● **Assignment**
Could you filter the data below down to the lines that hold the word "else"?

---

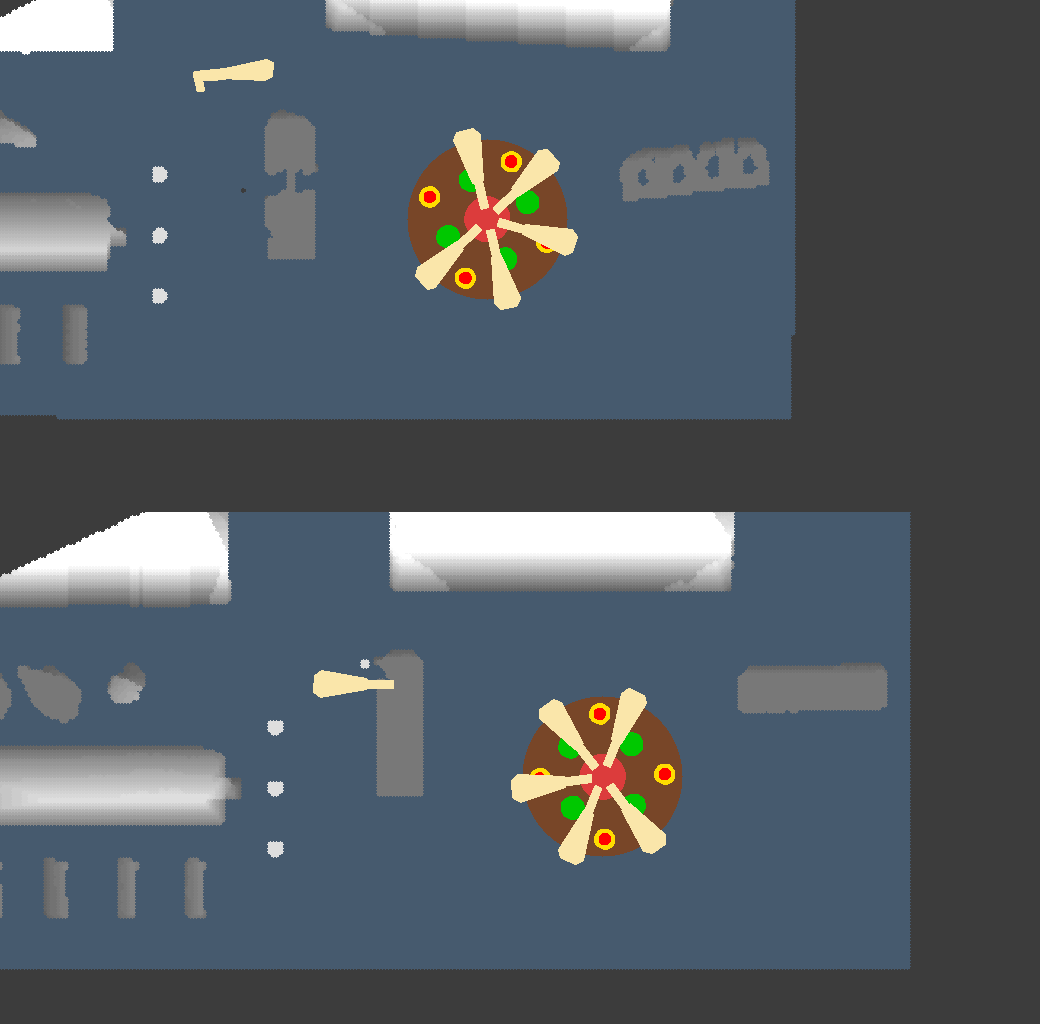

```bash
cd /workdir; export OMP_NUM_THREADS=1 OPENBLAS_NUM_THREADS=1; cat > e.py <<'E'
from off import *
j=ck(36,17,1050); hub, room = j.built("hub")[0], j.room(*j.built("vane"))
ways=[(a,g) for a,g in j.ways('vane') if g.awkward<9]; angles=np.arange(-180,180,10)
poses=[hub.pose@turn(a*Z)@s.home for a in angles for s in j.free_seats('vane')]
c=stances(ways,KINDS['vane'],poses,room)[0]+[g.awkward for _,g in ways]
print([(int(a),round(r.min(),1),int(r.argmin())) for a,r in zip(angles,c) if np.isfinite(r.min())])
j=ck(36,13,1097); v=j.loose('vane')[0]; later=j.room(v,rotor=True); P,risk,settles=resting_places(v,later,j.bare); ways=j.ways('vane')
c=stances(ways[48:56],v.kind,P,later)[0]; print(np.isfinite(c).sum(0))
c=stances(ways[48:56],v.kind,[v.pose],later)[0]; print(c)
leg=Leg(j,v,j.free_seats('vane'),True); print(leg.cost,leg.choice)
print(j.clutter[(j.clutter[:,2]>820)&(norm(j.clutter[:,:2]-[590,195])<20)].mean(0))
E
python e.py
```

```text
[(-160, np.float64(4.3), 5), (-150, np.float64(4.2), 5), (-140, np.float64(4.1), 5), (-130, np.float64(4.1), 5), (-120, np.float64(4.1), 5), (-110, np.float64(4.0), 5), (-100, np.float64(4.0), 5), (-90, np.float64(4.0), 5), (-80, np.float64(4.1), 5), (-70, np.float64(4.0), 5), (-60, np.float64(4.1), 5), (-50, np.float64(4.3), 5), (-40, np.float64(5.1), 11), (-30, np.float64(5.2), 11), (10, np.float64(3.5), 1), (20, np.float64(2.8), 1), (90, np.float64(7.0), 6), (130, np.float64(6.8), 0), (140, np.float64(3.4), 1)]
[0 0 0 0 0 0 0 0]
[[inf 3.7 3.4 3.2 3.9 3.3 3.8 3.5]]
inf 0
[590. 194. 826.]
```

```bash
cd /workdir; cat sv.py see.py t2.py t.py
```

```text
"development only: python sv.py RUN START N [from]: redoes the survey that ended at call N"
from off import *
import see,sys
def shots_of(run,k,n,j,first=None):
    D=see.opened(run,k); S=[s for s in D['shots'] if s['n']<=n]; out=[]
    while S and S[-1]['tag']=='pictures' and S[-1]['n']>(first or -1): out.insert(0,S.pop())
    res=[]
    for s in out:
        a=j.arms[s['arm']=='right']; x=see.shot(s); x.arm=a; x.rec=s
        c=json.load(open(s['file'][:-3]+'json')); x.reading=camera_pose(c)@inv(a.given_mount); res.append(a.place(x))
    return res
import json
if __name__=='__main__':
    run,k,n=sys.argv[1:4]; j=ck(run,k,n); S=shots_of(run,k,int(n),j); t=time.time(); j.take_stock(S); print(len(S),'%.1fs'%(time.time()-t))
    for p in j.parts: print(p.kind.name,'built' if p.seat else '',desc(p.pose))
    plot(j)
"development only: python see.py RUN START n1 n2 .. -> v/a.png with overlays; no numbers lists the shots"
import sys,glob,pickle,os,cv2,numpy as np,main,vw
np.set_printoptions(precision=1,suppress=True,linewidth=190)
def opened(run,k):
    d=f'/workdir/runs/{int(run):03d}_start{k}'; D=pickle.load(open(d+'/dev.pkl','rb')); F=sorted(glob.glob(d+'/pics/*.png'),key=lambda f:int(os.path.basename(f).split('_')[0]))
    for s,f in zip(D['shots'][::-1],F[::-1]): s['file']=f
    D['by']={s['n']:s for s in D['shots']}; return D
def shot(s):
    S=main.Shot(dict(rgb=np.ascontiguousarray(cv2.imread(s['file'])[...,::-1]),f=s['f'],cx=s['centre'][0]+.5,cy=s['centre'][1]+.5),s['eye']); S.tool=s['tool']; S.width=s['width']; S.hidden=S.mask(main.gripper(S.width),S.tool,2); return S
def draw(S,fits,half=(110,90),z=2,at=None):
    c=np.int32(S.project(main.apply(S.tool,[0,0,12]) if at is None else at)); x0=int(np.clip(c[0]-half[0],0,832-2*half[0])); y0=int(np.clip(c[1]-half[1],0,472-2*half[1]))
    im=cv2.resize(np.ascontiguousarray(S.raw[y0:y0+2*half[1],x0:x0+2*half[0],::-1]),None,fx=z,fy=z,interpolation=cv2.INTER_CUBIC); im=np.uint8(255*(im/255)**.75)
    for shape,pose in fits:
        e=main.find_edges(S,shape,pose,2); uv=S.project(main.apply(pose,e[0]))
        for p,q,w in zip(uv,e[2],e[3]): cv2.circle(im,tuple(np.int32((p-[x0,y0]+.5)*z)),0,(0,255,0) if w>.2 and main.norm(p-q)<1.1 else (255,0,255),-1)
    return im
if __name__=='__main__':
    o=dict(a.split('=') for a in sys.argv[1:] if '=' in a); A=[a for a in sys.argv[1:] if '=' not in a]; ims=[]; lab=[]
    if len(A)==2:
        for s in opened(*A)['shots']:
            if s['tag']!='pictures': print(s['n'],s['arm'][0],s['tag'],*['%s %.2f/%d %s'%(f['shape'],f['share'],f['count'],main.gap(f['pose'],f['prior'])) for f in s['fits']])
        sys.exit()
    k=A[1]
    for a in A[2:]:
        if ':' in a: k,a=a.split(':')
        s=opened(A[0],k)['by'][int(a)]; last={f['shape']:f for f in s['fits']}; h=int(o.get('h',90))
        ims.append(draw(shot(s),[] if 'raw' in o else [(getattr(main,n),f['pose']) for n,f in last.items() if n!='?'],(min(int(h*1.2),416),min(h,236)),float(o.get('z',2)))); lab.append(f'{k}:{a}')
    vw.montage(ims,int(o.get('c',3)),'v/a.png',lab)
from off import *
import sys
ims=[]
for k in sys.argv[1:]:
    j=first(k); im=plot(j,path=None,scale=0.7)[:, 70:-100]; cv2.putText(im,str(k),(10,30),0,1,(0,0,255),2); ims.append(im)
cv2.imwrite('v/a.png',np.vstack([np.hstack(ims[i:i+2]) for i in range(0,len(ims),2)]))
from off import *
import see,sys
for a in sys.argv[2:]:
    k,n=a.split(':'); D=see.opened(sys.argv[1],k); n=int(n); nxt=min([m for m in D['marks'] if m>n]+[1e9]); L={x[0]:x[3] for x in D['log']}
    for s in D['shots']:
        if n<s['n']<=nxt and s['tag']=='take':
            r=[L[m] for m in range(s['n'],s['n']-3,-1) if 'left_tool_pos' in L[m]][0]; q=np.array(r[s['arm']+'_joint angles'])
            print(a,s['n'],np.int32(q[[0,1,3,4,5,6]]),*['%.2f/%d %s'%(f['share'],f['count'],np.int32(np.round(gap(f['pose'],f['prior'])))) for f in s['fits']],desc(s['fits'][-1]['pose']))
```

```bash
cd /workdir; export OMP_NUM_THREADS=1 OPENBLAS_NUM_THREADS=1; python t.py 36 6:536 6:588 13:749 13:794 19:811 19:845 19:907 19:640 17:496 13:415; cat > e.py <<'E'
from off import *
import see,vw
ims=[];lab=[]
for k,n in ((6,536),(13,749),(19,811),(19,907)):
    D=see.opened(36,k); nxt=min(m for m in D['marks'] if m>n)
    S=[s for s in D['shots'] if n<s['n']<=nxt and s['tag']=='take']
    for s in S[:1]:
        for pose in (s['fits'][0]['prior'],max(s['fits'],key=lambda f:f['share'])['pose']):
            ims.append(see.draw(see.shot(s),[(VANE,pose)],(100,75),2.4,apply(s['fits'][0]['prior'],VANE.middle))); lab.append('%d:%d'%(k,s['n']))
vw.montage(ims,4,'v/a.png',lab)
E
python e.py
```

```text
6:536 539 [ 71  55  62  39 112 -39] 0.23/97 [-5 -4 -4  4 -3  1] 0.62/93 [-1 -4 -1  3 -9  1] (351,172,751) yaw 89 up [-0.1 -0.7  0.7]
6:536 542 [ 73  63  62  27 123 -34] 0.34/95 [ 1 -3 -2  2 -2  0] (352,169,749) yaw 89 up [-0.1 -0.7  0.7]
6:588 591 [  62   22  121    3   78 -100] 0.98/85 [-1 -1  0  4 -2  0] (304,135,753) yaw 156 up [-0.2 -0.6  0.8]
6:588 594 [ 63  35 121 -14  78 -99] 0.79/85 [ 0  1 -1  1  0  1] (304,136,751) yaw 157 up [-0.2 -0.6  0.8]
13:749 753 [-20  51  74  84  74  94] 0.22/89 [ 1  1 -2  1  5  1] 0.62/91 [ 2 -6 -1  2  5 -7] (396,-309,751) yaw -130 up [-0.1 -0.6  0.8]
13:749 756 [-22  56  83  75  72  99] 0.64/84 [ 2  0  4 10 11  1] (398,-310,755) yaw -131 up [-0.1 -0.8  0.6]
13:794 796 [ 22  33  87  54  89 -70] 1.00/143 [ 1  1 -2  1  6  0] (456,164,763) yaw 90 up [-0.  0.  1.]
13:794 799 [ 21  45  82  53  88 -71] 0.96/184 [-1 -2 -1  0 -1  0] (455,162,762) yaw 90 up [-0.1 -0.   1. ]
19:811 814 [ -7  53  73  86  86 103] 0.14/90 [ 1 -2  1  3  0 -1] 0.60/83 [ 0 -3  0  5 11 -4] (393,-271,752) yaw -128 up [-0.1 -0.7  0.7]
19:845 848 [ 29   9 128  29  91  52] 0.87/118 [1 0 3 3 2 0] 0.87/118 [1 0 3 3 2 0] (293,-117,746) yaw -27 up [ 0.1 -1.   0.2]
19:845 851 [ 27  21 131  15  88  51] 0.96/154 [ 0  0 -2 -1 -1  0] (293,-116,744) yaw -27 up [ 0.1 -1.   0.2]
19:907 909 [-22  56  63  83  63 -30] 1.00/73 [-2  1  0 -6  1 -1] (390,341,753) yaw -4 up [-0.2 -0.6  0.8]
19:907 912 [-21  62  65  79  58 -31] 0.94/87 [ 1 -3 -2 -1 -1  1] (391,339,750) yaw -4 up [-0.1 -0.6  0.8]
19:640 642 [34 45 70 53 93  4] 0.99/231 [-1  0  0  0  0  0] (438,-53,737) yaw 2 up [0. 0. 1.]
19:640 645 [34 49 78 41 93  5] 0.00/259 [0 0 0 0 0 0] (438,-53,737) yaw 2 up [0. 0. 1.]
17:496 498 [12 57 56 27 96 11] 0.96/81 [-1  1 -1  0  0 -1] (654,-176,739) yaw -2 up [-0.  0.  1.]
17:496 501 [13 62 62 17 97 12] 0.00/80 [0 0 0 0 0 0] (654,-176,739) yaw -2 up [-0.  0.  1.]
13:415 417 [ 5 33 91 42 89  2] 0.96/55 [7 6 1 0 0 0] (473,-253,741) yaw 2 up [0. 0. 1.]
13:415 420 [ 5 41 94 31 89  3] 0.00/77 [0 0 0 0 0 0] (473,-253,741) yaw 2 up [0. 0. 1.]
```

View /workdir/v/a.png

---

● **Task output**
    for p in j.parts: print(p.kind.name,'built' if p.seat else '',desc(p.pose))
    c=np.int32(S.project(main.apply(S.tool,[0,0,12]) if at is None else at)); x0=int(np.clip(c[0]-half[0],0,832-2*half[0])); y0=int(np.clip(c[1]-half[1],0,472-2*half[1]))
        for p,q,w in zip(uv,e[2],e[3]): cv2.circle(im,tuple(np.int32((p-[x0,y0]+.5)*z)),0,(0,255,0) if w>.2 and main.norm(p-q)<1.1 else (255,0,255),-1)
        ims.append(draw(shot(s),[] if 'raw' in o else [(getattr(main,n),f['pose']) for n,f in last.items() if n!='?'],(min(int(h*1.2),416),min(h,236)),float(o.get('z',2)))); lab.append(f'{k}:{a}')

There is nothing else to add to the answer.